Insertable robot offers new approach to minimally invasive surgery

May 28, 2012 By Holly Evarts
The Insertable Robotic Effector Platform in action

A collaboration between Columbia Professors Peter Allen (Computer Science, Columbia Engineering), Nabil Simaan (formerly Mechanical Engineering at Columbia, now at Vanderbilt) and Dennis Fowler (Surgery, Columbia University Medical Center) has resulted in an innovative new approach to minimally invasive surgery. They have developed a novel robotic platform for minimally invasive single-port surgery—Insertable Robotic Effector Platform (IREP)—that they say is the world’s smallest in required diameter (∅15 mm) that can enter the body while enabling dual-arm-dexterous operation, 3-D visualization, and automated instrument tracking. It was recently licensed to Titan Medical, Inc.
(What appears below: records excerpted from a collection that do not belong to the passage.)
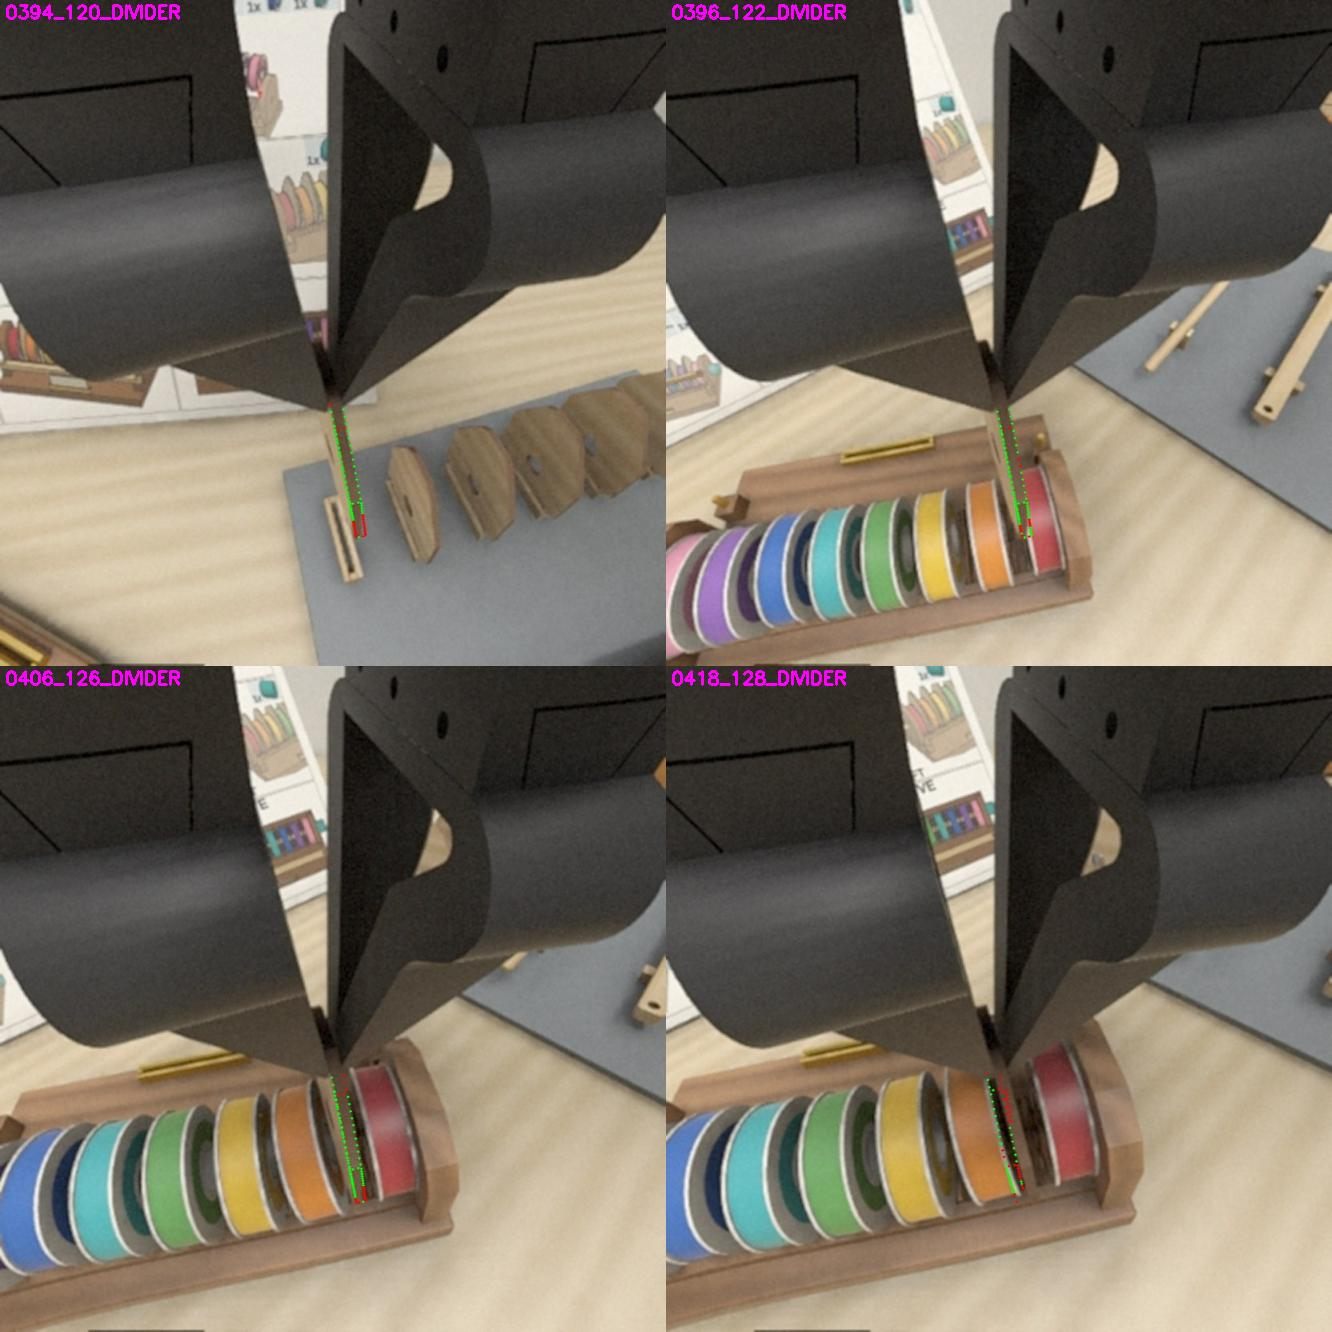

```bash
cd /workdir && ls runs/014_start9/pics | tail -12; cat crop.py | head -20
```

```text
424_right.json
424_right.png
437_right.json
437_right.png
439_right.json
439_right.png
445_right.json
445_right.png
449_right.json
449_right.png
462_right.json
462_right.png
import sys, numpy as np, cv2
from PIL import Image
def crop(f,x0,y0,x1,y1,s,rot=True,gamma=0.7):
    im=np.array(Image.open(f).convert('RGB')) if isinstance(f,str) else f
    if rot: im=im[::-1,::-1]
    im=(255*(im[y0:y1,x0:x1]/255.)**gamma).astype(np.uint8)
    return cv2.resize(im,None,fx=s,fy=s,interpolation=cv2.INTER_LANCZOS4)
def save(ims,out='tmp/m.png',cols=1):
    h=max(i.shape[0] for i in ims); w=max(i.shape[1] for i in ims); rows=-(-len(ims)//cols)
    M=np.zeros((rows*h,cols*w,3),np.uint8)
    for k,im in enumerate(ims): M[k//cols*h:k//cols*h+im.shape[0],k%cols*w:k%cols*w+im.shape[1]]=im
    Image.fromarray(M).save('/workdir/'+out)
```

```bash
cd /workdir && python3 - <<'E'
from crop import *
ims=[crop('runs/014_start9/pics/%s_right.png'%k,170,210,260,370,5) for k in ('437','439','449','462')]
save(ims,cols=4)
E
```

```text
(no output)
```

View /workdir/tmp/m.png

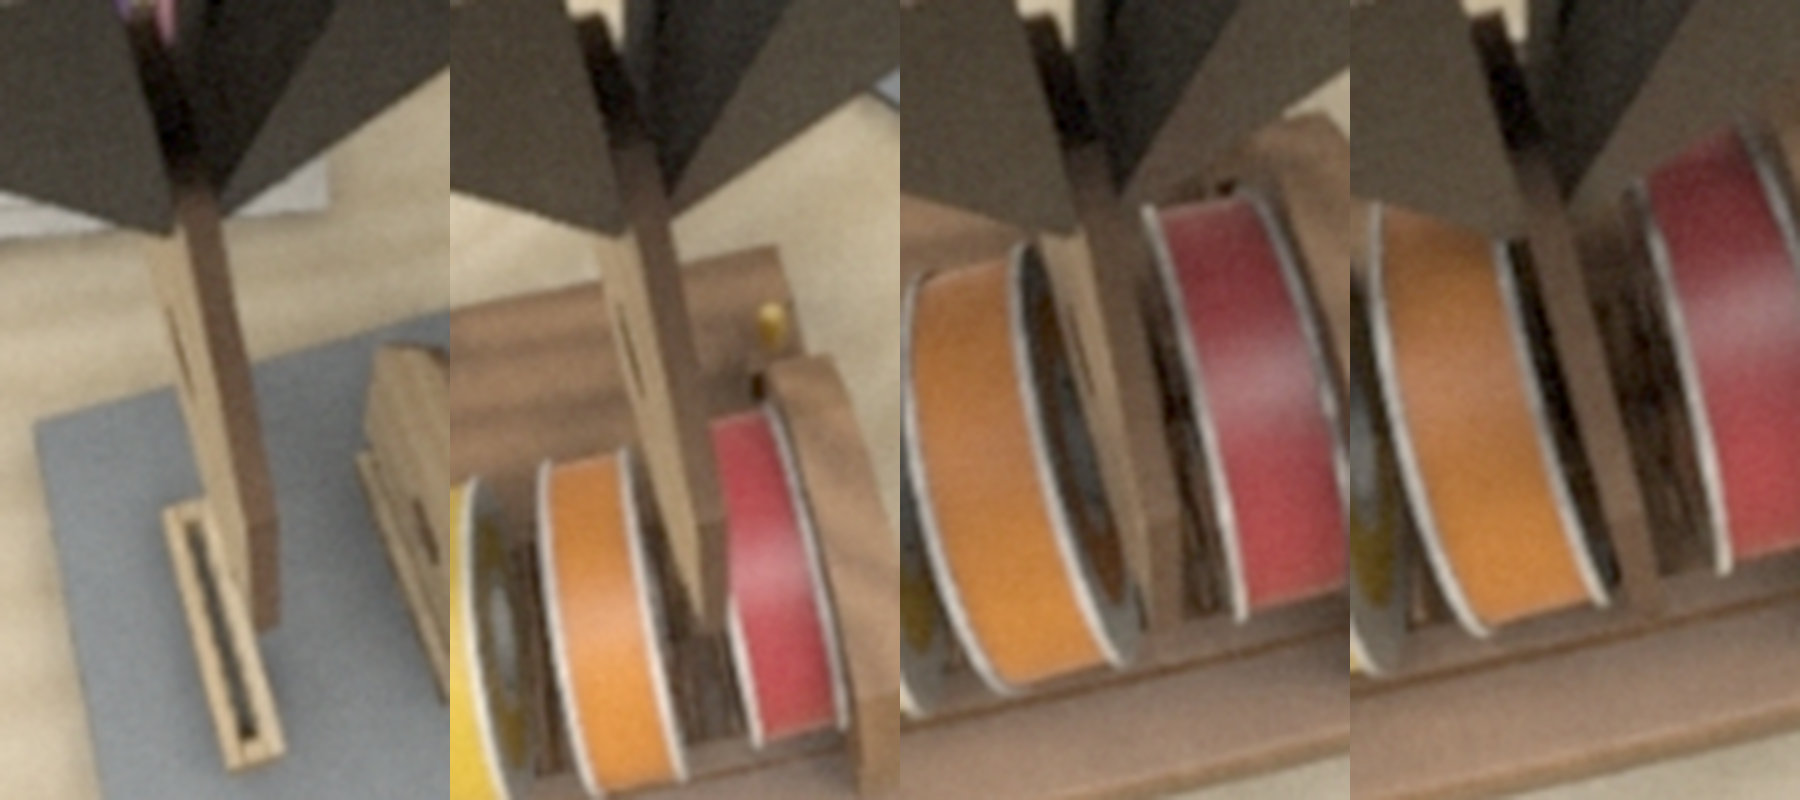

Patients prefer minimally invasive surgery because it results in smaller scars, less pain, and a quicker recovery.  However, techniques such as laparoscopy often require multiple incisions and a large team of personnel. As a result of reducing the size and scope of the instruments, the difficulty of minimally invasive procedures has increased significantly, often resulting in increased operation time and cost. The techniques are simply too complex and too costly for all surgeons and all hospitals to be able to provide them.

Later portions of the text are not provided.